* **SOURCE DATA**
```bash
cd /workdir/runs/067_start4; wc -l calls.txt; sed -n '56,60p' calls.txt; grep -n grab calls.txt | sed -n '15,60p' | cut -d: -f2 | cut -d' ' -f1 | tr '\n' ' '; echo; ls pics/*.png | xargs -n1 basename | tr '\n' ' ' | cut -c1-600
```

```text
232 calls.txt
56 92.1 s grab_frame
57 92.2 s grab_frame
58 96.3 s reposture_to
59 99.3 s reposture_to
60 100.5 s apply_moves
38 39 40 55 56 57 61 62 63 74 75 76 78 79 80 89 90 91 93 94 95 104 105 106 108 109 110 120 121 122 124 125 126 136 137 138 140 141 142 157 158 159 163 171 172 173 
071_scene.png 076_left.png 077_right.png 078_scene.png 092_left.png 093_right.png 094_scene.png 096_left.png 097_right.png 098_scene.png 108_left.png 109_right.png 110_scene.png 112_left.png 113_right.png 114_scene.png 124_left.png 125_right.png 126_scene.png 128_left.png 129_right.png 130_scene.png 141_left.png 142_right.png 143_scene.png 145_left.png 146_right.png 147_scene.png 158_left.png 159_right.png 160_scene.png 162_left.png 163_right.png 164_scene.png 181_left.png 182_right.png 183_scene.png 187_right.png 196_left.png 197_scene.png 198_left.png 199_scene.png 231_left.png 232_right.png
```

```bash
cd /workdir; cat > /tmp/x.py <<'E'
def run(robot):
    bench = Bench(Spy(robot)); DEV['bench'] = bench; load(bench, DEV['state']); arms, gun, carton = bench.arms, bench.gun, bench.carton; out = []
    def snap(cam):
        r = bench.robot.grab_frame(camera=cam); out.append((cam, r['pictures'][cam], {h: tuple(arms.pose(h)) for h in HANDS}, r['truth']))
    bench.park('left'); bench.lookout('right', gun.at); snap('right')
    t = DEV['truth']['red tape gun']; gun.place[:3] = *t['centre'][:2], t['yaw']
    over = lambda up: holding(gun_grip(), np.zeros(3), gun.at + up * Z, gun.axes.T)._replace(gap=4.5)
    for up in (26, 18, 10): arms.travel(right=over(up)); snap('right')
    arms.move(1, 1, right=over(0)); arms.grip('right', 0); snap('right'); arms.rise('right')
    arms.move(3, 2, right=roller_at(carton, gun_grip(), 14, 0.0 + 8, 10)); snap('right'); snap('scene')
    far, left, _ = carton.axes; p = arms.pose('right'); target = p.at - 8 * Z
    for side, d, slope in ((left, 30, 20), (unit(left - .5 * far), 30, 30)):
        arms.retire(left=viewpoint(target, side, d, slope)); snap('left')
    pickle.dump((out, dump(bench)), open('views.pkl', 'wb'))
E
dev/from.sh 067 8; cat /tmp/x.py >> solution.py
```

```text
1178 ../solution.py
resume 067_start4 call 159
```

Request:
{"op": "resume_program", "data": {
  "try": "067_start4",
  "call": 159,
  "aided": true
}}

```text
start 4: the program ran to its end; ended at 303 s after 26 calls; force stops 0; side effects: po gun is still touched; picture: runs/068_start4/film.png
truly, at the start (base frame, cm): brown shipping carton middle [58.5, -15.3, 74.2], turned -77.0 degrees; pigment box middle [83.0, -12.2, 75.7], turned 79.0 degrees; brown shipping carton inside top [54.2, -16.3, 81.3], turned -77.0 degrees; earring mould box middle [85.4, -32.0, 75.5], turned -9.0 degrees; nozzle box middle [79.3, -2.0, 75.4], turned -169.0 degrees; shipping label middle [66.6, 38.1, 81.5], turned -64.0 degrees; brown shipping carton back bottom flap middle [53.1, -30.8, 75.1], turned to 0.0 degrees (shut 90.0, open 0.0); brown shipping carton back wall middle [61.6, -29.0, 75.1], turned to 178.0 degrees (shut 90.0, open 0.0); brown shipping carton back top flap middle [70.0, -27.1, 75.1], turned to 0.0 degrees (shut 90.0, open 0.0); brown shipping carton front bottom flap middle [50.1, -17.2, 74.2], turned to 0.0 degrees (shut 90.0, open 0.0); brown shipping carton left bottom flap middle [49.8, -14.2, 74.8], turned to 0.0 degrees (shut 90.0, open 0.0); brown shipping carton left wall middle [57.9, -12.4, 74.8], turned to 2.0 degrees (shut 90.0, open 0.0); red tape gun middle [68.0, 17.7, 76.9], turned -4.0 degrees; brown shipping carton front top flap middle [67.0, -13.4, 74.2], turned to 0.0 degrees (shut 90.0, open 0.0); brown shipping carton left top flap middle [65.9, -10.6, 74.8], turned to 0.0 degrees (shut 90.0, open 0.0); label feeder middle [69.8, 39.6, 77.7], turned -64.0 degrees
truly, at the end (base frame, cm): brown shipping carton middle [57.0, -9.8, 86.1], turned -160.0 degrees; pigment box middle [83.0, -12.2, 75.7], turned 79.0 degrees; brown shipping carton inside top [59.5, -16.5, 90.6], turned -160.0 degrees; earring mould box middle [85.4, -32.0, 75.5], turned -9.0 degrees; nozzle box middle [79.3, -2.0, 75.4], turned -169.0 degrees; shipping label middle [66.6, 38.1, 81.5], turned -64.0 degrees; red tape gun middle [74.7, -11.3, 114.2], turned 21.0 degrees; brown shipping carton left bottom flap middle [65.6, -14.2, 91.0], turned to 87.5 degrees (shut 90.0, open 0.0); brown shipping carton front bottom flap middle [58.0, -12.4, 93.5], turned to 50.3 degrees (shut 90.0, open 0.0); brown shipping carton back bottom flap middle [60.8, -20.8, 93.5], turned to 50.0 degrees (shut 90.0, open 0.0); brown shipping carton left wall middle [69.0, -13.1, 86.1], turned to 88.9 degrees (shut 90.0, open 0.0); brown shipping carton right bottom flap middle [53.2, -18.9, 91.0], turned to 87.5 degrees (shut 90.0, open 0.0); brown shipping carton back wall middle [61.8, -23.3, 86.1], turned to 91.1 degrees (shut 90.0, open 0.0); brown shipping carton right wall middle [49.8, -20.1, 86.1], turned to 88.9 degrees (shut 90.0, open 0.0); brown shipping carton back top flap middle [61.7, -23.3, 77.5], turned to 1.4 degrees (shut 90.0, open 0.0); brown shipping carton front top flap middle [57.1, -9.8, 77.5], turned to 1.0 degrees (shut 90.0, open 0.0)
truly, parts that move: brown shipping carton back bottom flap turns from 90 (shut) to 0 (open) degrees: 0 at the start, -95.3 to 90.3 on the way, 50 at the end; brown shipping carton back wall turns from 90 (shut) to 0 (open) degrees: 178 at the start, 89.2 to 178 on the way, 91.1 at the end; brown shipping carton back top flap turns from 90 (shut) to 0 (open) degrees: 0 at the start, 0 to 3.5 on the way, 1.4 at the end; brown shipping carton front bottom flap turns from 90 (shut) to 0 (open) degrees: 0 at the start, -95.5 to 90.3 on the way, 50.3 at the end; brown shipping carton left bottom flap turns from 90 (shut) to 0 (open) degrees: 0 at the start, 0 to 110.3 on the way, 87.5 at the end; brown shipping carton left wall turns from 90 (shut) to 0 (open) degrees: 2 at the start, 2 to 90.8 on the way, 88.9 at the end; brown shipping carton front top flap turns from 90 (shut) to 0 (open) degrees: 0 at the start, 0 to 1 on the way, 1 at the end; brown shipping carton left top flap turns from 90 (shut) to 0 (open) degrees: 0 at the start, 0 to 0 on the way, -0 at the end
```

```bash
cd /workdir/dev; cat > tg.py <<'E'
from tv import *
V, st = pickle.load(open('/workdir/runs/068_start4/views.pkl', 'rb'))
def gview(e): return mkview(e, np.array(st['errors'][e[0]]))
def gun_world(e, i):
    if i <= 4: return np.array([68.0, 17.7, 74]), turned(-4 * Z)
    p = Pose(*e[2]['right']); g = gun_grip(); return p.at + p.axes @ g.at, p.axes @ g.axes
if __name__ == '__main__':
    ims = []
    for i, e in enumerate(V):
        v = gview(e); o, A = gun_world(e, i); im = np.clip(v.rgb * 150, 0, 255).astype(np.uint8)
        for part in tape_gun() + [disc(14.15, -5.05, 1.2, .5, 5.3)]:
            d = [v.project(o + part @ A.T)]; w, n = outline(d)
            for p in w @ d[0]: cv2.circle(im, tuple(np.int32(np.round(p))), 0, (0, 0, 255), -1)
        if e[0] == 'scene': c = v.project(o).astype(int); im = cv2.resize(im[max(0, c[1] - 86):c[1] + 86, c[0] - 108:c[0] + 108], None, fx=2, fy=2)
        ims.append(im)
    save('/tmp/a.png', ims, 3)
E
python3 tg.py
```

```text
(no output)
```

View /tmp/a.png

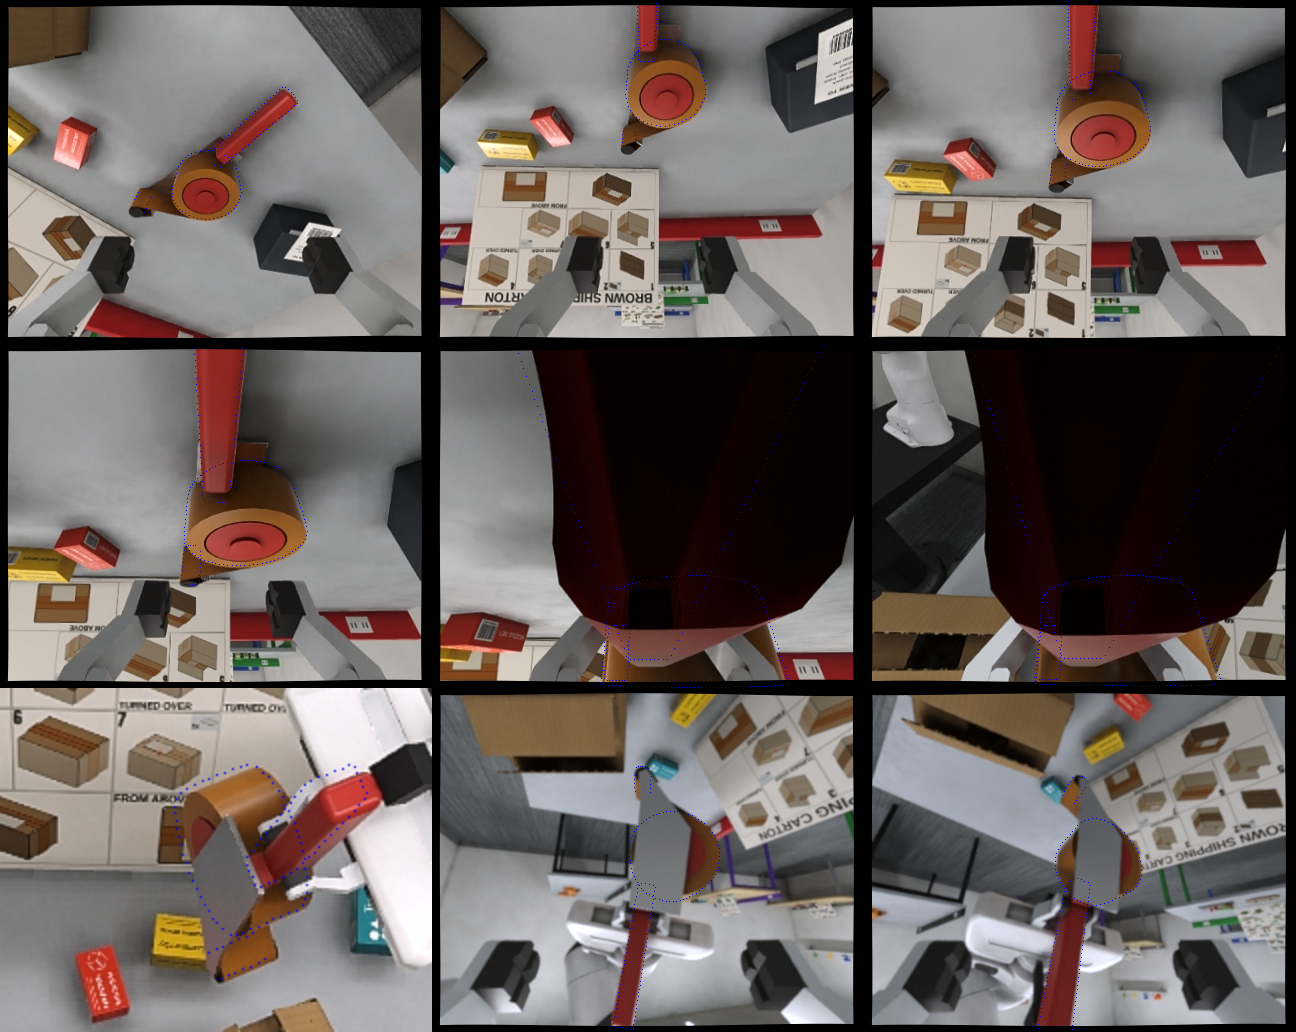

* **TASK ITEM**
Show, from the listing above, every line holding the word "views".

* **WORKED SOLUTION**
    pickle.dump((out, dump(bench)), open('views.pkl', 'wb'))
V, st = pickle.load(open('/workdir/runs/068_start4/views.pkl', 'rb'))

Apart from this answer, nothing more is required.